Rey en Prusia fue el título adoptado por los soberanos hohenzollern de la monarquía compuesto de Brandeburgo–Prusia a principios del siglo XVIII. Formalmente la coronación que marcó el inicio del uso de ese estilo tuvo lugar en 1701, y la fórmula persistió hasta 1772, cuando el soberano se proclamó Rey de Prusia tras las adquisiciones territoriales de la Primera Partición de Polonia.

Origen y contexto

Los gobernantes de Prusia eran al mismo tiempo príncipes electores de Brandeburgo (dentro del Sacro Imperio Romano Germánico) y duques de Prusia (un territorio situado fuera del Imperio). Esta doble condición planteaba una dificultad protocolaria: el emperador del Sacro Imperio Romano Germánico no admitía que un príncipe cuya principal residencia y poder también se ejercían dentro del Imperio ostentara el rango real en territorios imperiales. Sin embargo, los Hohenzollern buscaban elevar su rango dinástico para equipararse con otras casas reales europeas.

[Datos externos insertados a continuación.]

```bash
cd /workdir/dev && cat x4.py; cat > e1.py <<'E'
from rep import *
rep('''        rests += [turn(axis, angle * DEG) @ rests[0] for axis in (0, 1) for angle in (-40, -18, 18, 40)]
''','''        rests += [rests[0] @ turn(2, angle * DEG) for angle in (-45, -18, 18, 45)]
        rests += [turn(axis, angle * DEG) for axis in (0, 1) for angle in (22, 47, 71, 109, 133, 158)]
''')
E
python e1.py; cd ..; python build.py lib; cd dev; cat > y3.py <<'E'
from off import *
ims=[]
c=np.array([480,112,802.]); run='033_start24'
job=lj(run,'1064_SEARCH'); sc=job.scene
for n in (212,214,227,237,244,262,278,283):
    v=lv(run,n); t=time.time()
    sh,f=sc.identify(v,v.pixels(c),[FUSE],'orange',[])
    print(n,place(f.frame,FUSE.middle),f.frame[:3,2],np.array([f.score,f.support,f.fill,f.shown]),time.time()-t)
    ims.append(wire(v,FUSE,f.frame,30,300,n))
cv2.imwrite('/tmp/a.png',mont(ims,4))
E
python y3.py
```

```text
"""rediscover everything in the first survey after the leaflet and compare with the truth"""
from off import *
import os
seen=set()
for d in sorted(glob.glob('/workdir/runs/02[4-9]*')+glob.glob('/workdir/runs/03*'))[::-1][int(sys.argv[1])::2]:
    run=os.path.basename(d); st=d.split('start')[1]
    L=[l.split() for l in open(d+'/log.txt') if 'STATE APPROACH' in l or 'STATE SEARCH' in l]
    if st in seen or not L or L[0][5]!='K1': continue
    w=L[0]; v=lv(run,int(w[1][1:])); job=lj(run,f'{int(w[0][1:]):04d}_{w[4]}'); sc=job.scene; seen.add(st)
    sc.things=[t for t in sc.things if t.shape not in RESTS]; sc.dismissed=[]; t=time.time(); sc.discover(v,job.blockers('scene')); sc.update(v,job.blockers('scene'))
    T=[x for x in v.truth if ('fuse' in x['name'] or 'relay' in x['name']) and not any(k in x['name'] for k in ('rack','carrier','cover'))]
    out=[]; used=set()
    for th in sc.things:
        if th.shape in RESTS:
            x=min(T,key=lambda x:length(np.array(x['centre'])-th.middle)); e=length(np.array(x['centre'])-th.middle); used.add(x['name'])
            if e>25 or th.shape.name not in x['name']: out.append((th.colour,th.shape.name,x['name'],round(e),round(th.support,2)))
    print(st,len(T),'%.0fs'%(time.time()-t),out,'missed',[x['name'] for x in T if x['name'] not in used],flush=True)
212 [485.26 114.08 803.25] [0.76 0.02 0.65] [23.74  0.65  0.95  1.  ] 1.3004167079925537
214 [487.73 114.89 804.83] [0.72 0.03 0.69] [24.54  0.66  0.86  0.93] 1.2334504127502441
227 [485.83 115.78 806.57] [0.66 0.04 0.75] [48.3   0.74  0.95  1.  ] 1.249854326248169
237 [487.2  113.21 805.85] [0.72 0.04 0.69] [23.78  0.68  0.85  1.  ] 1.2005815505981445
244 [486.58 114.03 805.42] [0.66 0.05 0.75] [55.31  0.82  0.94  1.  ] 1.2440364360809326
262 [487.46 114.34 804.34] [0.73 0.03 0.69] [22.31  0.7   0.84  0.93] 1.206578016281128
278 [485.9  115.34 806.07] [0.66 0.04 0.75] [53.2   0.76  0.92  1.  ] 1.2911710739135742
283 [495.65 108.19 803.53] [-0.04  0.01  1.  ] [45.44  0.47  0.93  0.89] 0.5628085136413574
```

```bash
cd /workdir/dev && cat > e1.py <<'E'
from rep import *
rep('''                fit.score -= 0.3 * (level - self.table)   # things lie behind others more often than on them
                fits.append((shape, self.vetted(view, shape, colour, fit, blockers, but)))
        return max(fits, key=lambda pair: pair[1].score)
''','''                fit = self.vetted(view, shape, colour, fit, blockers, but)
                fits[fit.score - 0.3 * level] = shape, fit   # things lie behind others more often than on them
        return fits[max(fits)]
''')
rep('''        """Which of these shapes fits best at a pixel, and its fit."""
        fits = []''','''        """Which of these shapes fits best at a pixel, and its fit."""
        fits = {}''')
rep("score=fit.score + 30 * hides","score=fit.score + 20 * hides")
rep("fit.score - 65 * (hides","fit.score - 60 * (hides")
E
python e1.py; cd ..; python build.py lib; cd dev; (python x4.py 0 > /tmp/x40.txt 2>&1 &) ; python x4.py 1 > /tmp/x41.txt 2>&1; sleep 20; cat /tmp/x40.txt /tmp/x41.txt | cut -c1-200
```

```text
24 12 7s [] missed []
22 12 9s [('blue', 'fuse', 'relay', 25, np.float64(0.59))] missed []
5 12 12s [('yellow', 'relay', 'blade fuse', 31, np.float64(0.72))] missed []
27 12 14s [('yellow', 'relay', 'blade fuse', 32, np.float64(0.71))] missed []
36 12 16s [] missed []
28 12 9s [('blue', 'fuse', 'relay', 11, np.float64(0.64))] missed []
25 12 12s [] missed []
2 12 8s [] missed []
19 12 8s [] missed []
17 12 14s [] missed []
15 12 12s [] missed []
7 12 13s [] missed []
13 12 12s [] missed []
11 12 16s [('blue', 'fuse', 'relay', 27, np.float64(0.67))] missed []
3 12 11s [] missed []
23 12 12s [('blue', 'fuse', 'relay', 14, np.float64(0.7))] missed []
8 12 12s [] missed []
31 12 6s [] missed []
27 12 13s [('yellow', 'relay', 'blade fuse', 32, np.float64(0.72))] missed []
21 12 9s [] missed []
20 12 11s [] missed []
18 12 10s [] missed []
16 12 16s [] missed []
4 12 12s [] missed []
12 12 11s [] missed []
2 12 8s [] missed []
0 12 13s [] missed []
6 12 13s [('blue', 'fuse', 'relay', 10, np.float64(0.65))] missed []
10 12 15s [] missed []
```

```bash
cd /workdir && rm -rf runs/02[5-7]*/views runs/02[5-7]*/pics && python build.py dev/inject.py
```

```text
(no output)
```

En las negociaciones que rodearon la Guerra de Sucesión Española (1701–1714), el elector Federico (Frederick III de Brandeburgo, que tras la coronación pasó a ser Federico I) obtuvo del emperador Leopoldo I el permiso para adoptar el título de rey, con la salvedad de que su realeza se limitara al territorio no imperial: de ahí la fórmula “Rey en Prusia”. La coronación se celebró en Königsberg el 18 de enero de 1701, y el nuevo título fue utilizado desde entonces por la dinastía.

Significado del título

  • “En” versus “de”: la preposición en (König in Preußen) indicaba que la condición de rey se refería al Ducado de Prusia —jurisdicción fuera del Sacro Imperio— y no a las tierras del Brandeburgo, que seguían siendo principado imperial.
  • Reconocimiento limitado: la fórmula era un compromiso político y jurídico: permitía a los Hohenzollern una dignidad real sin implicar una revisión formal del equilibrio de prerrogativas dentro del Imperio.
  • Prestigio internacional: aun con la restricción léxica, la nueva condición elevó el estatus dinástico de la casa de Hohenzollern en las cortes europeas y facilitó matrimonios, alianzas y el trato igualitario con otras monarquías.

Evolución y cambio en 1772

Durante el reinado de Federico II (Frederick the Great), Prusia consolidó su poder militar y territorial. En 1772, tras la Primera Partición de Polonia, Prusia incorporó importantes territorios polacos, entre ellos regiones que habían formado parte de la Corona de Polonia. Ese cambio en la geografía y el peso político llevó a Federico II a reemplazar la fórmula legal de “Rey en Prusia” por la más absoluta “Rey de Prusia”, reflejando una soberanía y ambición más amplias sobre territorios que ya no eran sólo el antiguo ducado fuera del Imperio.

Consecuencias políticas e históricas

  • El título contribuyó a la transformación de Brandeburgo–Prusia en un estado moderno y centralizado, con creciente capacidad militar y administrativa.
  • La elevación al rango real fortaleció la proyección internacional de Prusia, que en el siglo siguiente sería la fuerza principal en el proceso de unificación alemana.
  • La distinción entre “en” y “de” desapareció con el tiempo: la afirmación de “Rey de Prusia” en 1772 y la subsiguiente debilidad del Sacro Imperio —rematada con su disolución en 1806— eliminaron las restricciones formales que habían motivado la fórmula original.

En resumen, el título “Rey en Prusia” fue una solución diplomática y jurídica que permitió a los Hohenzollern alcanzar la dignidad real sin confrontar inmediatamente al emperador del Sacro Imperio Romano Germánico; su posterior sustitución por “Rey de Prusia” señala la evolución de Prusia desde un estado compuesto hacia una monarquía territorial cada vez más soberana y dominante en la Europa central.